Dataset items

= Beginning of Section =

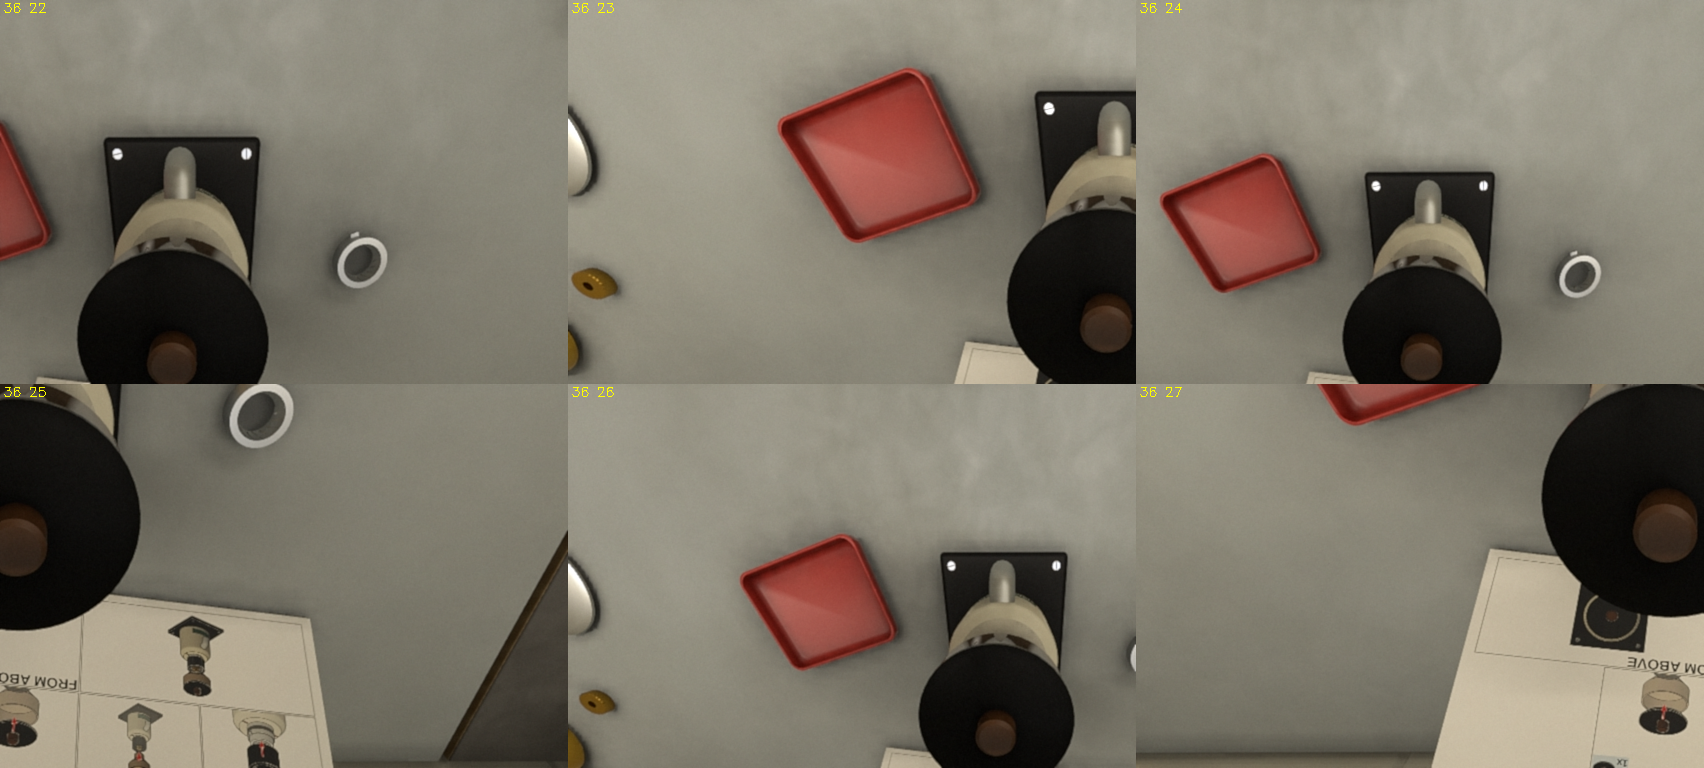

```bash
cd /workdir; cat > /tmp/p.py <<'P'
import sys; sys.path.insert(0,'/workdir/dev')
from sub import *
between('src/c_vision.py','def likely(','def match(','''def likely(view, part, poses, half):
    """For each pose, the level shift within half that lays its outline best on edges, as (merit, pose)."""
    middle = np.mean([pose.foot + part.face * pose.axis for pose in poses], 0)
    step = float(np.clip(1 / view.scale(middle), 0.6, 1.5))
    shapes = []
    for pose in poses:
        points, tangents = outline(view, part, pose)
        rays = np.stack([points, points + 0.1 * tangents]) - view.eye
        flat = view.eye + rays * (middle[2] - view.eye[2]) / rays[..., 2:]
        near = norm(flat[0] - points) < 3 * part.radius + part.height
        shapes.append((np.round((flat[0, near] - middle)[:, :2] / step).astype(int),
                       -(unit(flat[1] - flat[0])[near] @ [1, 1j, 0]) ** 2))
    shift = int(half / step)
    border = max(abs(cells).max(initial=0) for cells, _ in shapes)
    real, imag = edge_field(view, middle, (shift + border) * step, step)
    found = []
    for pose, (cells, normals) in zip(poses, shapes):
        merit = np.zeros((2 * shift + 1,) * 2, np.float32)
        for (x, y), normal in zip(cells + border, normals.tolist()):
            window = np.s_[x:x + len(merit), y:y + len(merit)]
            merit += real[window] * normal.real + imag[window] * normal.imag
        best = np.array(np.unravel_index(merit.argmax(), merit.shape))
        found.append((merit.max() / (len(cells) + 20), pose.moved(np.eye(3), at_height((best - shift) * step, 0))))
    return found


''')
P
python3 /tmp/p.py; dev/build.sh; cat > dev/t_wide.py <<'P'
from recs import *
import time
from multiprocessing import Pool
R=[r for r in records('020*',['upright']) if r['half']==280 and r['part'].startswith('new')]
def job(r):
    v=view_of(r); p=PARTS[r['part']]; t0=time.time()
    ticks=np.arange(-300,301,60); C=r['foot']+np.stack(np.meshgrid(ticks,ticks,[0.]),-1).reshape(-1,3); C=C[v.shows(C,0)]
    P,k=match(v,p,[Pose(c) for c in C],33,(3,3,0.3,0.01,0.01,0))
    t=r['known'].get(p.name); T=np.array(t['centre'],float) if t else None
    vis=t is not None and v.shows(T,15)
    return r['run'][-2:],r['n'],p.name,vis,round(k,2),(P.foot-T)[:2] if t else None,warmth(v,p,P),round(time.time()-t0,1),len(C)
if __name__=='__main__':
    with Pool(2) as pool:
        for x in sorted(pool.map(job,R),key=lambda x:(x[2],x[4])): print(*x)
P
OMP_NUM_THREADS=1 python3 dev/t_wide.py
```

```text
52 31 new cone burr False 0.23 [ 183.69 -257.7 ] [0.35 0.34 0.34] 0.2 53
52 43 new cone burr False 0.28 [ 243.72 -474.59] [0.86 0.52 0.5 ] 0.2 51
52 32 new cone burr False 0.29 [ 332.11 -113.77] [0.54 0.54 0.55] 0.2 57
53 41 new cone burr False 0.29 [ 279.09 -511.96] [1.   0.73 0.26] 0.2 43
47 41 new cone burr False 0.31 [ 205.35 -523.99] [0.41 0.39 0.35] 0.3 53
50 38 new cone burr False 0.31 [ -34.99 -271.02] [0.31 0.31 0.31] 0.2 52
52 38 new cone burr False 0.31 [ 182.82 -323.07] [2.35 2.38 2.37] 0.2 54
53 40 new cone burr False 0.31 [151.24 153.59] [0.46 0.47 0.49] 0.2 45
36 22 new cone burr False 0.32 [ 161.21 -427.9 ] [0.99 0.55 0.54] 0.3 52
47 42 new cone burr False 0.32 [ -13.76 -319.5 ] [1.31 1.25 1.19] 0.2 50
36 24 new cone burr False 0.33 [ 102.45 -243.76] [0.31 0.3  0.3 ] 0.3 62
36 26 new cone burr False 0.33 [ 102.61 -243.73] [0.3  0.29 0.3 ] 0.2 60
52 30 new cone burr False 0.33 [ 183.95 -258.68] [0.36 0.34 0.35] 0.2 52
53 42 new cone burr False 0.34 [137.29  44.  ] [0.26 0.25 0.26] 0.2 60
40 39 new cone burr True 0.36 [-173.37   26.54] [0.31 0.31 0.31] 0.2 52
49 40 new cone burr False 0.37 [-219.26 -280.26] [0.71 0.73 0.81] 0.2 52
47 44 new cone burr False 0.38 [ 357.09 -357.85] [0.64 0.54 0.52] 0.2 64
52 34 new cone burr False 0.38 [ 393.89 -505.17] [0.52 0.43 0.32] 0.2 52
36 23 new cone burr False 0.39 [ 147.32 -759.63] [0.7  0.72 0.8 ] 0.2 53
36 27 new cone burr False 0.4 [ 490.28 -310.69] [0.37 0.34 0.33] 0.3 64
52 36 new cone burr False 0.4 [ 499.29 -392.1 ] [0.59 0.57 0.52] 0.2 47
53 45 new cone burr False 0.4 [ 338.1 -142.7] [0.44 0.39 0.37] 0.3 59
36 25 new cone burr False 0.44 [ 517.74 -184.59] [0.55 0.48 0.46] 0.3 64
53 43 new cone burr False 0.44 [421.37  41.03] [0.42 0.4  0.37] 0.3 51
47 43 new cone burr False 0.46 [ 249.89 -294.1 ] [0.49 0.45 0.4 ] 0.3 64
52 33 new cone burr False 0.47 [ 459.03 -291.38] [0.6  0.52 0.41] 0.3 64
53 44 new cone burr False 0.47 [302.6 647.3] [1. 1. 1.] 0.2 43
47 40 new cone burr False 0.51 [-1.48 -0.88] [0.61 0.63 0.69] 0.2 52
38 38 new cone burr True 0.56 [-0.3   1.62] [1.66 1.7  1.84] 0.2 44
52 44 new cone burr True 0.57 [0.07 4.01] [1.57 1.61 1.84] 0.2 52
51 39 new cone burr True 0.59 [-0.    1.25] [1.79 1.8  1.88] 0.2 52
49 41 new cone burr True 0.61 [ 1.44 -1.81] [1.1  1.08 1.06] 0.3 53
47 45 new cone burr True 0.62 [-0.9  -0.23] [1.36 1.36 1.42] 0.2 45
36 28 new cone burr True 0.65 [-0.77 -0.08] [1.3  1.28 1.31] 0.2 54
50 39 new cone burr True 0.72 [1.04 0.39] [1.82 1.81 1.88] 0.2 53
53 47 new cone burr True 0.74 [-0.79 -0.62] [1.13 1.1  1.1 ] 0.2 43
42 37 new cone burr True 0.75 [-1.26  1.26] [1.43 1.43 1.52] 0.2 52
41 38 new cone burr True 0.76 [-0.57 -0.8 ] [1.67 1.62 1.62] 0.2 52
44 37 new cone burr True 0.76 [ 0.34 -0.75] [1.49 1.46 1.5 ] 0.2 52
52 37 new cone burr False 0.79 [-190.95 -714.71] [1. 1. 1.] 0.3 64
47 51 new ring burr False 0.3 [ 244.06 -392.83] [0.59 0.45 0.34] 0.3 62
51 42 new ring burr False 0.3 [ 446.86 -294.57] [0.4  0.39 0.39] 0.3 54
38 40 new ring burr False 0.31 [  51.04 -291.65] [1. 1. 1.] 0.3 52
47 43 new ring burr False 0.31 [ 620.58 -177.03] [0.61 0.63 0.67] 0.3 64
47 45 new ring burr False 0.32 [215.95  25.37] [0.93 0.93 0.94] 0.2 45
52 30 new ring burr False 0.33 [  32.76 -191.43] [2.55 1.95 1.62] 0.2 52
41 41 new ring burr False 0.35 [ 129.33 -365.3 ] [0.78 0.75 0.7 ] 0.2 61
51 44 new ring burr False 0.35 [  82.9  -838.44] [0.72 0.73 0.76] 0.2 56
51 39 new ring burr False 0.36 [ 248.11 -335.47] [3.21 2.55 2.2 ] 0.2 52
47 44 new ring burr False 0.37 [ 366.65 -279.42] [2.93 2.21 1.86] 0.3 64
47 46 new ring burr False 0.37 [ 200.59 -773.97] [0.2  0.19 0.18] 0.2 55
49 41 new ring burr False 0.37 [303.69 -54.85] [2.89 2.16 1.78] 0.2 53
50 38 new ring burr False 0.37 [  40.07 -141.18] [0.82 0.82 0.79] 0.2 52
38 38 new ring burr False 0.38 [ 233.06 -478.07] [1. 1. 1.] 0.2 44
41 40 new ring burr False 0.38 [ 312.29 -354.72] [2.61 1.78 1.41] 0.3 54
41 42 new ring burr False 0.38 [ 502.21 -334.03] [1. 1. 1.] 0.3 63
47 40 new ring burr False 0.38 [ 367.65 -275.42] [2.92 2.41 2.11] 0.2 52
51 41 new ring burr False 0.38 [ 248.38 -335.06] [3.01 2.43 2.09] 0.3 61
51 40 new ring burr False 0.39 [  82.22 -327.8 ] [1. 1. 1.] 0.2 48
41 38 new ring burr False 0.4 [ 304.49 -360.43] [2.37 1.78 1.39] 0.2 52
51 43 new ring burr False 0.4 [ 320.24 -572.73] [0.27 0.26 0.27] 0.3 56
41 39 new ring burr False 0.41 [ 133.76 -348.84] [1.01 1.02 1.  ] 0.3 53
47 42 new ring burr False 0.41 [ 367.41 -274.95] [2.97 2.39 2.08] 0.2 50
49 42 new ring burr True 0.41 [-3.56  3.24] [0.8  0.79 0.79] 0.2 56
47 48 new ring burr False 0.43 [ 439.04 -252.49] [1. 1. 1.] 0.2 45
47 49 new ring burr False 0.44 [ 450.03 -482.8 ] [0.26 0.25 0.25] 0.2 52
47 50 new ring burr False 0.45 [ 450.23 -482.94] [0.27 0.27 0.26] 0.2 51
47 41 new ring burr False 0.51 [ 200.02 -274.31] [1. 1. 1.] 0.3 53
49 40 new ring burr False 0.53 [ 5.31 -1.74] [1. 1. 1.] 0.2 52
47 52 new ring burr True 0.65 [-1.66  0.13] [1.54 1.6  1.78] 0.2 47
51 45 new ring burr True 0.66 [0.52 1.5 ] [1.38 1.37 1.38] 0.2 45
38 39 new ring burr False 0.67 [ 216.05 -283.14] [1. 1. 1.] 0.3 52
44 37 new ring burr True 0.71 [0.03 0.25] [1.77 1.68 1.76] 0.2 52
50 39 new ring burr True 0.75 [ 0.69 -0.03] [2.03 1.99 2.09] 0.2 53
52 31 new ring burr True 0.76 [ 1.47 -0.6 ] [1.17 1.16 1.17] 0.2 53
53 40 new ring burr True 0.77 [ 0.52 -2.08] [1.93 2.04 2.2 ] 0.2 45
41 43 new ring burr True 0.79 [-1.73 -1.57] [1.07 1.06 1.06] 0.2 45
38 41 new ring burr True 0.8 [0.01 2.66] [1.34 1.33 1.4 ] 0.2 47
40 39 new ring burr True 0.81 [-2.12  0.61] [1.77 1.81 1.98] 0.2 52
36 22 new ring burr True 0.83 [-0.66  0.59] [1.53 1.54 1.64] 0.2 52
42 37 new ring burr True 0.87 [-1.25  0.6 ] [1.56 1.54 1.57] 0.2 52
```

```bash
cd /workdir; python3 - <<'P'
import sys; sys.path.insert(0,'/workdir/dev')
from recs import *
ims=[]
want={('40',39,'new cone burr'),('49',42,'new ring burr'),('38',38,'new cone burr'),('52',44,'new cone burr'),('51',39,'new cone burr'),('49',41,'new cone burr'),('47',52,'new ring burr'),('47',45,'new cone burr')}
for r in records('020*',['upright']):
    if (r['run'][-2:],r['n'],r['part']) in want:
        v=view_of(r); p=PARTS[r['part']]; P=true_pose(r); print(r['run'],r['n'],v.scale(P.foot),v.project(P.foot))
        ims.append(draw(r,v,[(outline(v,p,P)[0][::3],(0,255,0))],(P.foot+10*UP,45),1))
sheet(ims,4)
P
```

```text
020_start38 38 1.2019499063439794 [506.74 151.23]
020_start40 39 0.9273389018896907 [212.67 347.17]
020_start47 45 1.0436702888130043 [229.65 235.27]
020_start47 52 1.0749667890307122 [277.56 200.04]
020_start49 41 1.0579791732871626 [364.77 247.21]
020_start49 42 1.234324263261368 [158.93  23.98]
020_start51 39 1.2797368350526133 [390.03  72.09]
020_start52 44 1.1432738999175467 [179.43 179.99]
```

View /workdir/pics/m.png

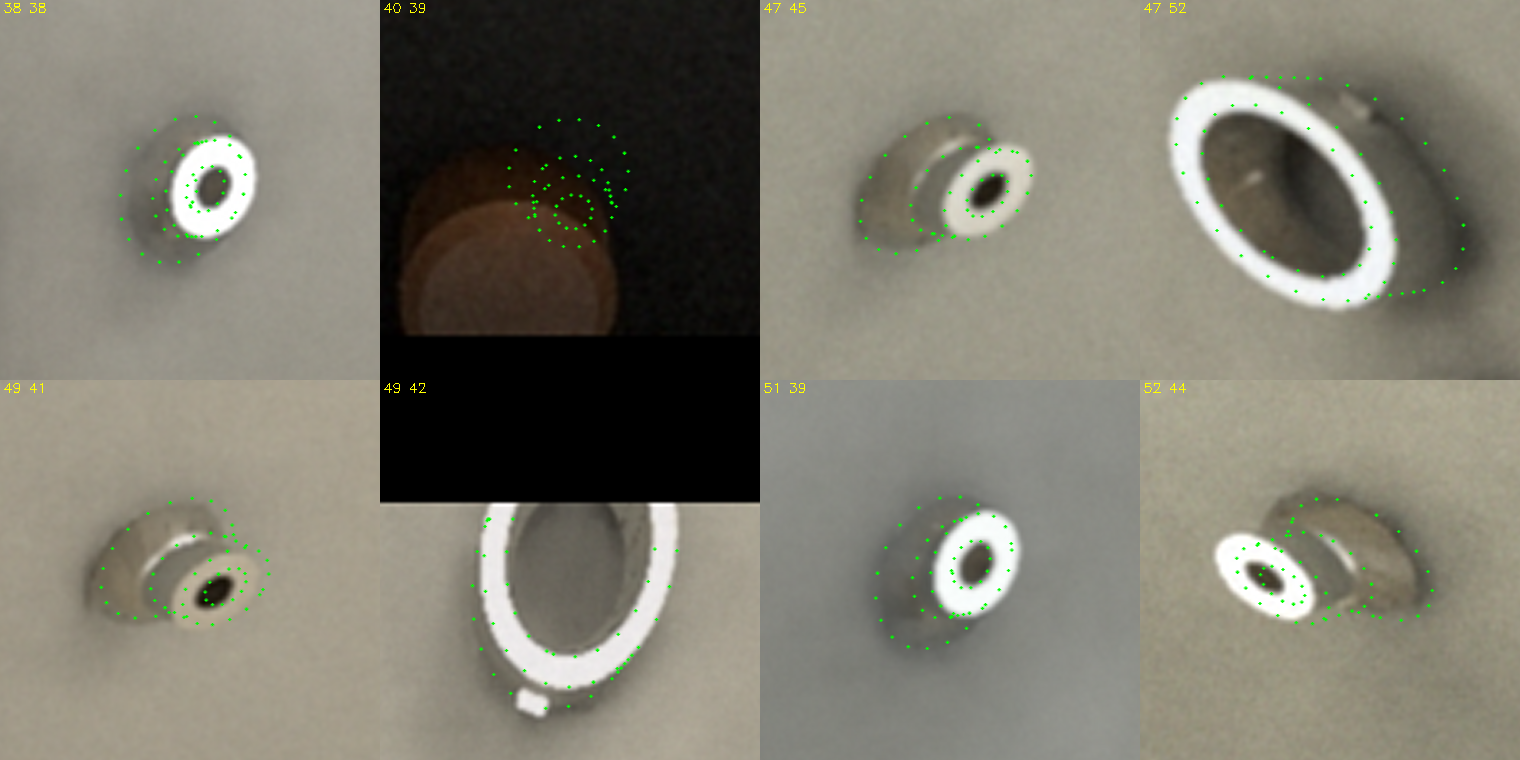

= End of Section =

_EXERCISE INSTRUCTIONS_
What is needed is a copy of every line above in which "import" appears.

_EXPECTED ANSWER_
import sys; sys.path.insert(0,'/workdir/dev')
from sub import *
from recs import *
import time
from multiprocessing import Pool
import sys; sys.path.insert(0,'/workdir/dev')
from recs import *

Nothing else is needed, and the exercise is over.